Being in the UK, I've never held or used a firearm. Never really wanted to either.
Can anyone explain what the...whats the word i'm looking for...not desire but something like that, to use firearms is to them?
You might be asking what the attraction is? Why the apparent fascination?
I don't know if my answer would be the same as anyone else's answer, but I can try to assist.
I am a child of the 60s. I was born in 1961 and grew up in the cornfields of Central Illinois, right smack-dab in the middle of the USA's 'Midwest'. A largely rural or semi-rural area given over to farming. Hunting and fishing are a historic way of life there. Not everyone hunts and fishes, but an awful lot of people do, as did their fathers, grandfathers, and so on. Women too, I don't mean just men.
Hunting in that part of the country is often a rite of passage. One of the things one does when moving from one part of childhood to another. When I was very young, I accompanied my father as he hunted with friends. Pheasant and rabbit mostly, my dad wasn't big on hunting deer or larger game. I enjoyed spending time with him, and it was what would now be called a
'male bonding experience'. It was very much of a
'this is where we live, this is what we do' kind of thing.
As I got older, I was allowed to carry a slingshot when I went hunting with my dad. Yeah, I wasn't going to catch anything with it, but it made me feel like I was part of the fraternity of hunters. By the time I was 10 years old, I got a .410 single-shot shotgun for Christmas. I was trained heavily in firearm safety by my father, but once he trusted me with the weapon, I kept it in my bedroom closet, along with the shotgun shells.
Keep in mind also that guns were simply part of the culture where I grew up. One quite commonly saw pickup trucks with shotgun racks in the back window and shotguns in those racks. No one thought
"Oh my God, that man has a bunch of guns in his truck, he might kill someone!" It was just as common as seeing someone with a baseball cap touting a particular team. No one had a feeling that guns were dangerous or unsafe or a threat to our communities. That is not to say that they were not dangerous weapons, of course they were! I saw a kid shoot the window out of his dad's truck by accident; thank goodness no one was in it. However, that was pretty darned rare; most parents were very strict about gun safety. Perhaps because guns were so omnipresent, people just accepted that they were around and made provisions for safety? I don't know, I'm just speculating.

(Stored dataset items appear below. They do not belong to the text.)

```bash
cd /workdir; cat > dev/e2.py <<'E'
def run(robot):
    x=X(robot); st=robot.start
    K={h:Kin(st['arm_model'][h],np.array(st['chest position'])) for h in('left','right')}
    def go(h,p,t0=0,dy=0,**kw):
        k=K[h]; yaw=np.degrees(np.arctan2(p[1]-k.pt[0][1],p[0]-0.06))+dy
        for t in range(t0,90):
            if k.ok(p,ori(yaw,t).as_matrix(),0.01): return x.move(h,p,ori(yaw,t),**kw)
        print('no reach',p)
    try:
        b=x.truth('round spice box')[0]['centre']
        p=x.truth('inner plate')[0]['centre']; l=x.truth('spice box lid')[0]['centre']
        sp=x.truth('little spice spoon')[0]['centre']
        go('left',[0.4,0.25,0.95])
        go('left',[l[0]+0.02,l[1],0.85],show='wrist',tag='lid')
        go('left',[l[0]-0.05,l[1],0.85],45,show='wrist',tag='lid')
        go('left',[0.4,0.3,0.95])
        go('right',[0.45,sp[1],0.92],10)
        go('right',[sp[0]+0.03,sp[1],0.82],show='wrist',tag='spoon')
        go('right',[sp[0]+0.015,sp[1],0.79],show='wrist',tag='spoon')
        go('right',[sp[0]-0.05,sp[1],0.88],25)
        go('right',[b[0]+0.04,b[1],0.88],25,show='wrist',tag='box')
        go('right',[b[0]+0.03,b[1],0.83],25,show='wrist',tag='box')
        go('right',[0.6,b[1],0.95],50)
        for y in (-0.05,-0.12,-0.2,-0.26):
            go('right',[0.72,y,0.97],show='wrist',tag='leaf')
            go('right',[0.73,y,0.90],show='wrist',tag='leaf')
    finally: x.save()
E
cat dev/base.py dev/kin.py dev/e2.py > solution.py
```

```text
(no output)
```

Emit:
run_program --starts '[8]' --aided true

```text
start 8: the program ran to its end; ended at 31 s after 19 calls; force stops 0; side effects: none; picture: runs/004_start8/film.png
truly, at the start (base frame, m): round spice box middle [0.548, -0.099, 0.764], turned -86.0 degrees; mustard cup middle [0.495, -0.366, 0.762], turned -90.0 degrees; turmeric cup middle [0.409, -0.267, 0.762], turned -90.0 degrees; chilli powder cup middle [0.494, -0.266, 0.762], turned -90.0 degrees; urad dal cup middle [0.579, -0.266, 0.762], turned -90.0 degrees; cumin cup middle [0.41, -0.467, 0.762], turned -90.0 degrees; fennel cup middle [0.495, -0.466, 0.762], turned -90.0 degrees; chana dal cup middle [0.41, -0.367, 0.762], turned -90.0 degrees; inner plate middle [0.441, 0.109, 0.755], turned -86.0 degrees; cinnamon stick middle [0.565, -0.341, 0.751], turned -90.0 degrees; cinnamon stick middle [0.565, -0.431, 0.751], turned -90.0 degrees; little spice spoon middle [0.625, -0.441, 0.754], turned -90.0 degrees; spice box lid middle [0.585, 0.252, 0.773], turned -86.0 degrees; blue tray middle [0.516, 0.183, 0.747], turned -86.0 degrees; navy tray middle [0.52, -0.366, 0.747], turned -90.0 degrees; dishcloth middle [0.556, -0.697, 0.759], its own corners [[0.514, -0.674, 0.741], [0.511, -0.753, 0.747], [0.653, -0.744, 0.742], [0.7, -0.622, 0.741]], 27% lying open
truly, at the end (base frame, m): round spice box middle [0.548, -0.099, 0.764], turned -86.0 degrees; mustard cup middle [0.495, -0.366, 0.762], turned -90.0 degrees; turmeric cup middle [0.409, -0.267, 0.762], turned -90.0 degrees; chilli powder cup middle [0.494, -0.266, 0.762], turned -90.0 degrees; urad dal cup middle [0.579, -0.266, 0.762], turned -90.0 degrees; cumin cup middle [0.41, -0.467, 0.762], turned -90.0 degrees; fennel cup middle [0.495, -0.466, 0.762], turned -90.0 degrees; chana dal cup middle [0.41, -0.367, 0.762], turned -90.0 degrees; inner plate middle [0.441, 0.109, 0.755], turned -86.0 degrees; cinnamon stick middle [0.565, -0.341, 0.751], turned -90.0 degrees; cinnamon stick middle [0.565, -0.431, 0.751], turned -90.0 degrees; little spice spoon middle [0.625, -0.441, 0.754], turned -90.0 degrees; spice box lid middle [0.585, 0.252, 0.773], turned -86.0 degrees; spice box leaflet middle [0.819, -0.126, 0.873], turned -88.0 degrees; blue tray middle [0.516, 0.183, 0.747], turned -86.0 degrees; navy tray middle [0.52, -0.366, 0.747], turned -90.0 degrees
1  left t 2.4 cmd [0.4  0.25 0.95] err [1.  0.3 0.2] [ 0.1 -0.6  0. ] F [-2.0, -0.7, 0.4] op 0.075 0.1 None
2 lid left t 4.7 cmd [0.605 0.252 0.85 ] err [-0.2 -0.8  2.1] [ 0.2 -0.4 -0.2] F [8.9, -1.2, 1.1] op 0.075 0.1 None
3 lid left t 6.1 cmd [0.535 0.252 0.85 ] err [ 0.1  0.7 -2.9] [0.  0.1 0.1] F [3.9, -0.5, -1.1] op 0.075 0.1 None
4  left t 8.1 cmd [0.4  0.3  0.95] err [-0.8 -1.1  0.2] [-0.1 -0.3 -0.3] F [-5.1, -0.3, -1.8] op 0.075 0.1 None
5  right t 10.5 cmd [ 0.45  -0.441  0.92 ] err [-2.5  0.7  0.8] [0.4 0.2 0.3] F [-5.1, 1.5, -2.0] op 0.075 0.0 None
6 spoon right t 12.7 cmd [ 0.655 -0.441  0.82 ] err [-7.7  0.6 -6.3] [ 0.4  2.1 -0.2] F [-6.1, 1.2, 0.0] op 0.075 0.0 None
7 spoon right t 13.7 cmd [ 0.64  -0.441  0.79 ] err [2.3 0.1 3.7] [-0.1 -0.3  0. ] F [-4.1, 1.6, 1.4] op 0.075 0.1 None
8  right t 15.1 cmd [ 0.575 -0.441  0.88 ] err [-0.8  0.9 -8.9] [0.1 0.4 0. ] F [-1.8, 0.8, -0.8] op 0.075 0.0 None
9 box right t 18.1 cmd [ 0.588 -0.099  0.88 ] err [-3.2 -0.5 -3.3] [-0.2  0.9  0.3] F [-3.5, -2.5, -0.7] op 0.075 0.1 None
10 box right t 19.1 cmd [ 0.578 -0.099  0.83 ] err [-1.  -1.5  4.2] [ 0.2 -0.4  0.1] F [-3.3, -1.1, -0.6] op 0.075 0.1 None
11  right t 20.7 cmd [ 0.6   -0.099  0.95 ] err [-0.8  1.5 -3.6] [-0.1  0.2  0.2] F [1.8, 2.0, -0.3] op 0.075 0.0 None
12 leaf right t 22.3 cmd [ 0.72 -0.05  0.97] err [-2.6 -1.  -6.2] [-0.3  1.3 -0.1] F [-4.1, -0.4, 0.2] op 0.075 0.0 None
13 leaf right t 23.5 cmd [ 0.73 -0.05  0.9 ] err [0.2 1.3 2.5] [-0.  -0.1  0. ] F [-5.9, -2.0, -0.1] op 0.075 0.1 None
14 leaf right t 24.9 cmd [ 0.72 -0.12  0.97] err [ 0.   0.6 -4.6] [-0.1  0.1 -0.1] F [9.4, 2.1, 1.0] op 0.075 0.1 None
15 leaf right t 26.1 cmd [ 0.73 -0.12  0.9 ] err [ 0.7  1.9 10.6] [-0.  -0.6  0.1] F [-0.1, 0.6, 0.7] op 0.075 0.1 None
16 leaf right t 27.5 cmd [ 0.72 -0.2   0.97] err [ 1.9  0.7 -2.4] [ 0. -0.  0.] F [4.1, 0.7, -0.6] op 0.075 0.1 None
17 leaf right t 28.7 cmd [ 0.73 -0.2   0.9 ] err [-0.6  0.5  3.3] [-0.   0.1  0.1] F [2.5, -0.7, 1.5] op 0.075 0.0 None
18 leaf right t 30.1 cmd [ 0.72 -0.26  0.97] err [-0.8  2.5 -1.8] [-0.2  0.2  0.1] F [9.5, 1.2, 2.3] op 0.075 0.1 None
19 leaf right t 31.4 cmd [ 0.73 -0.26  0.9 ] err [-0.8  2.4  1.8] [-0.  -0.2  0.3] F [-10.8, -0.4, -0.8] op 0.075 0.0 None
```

Our grade school, which was built in the early 1900s, had a gun range in the basement. At one time, gun safety and marksmanship had been taught as part of the curriculum; by the time I was a student there, it was long abandoned, but it had been there. I sometimes was dropped off by my dad after hunting and I'd hang my shotgun in the cloakroom with my coat, and take it home at lunchtime. No one thought much of it. It wasn't that common, but it wasn't uncommon either. No kid ever decided to play with it or take it down and wave it around; it just never entered our minds to do something like that.
As to my 'fascination', all I can say is that first of all, a well-made firearm is an intrinsically interesting mechanical device. Like a mechanical watch or a bicycle or any other work of mechanical art. That fascinates me, and I am sure it fascinates others. Second, it goes BOOM. Guys like things that go boom.
I will add that in the part of the country where I am from, there is something distinctly 'manly' about being a capable firearms owner. I don't mean to exclude women, but I only have the perspective of my own gender to rely upon. And I am not referring to the chest-pounding 'macho' kind of manliness either. I mean the quiet, powerful, protective nature of what it means to be a man. Masculinity as an archetype, the Father, the Protector, the Guardian, the Provider, the Leader.
Owning a firearm (to me) puts one squarely in the long line of men of our nation who have stood up to protect and defend hearth and home, nation and freedom, from the first days of our Republic until now. It's a joining of the ranks, assuming both the inheritance and the responsibility that this implies. Where I am from, in the time I am from, men stand up; and they do so armed, capable, and ready to sally forth if the need arises. Perhaps a bit romantic, but there you have it. Deep in the psyche, down in the vaults, where men keep all that stuff.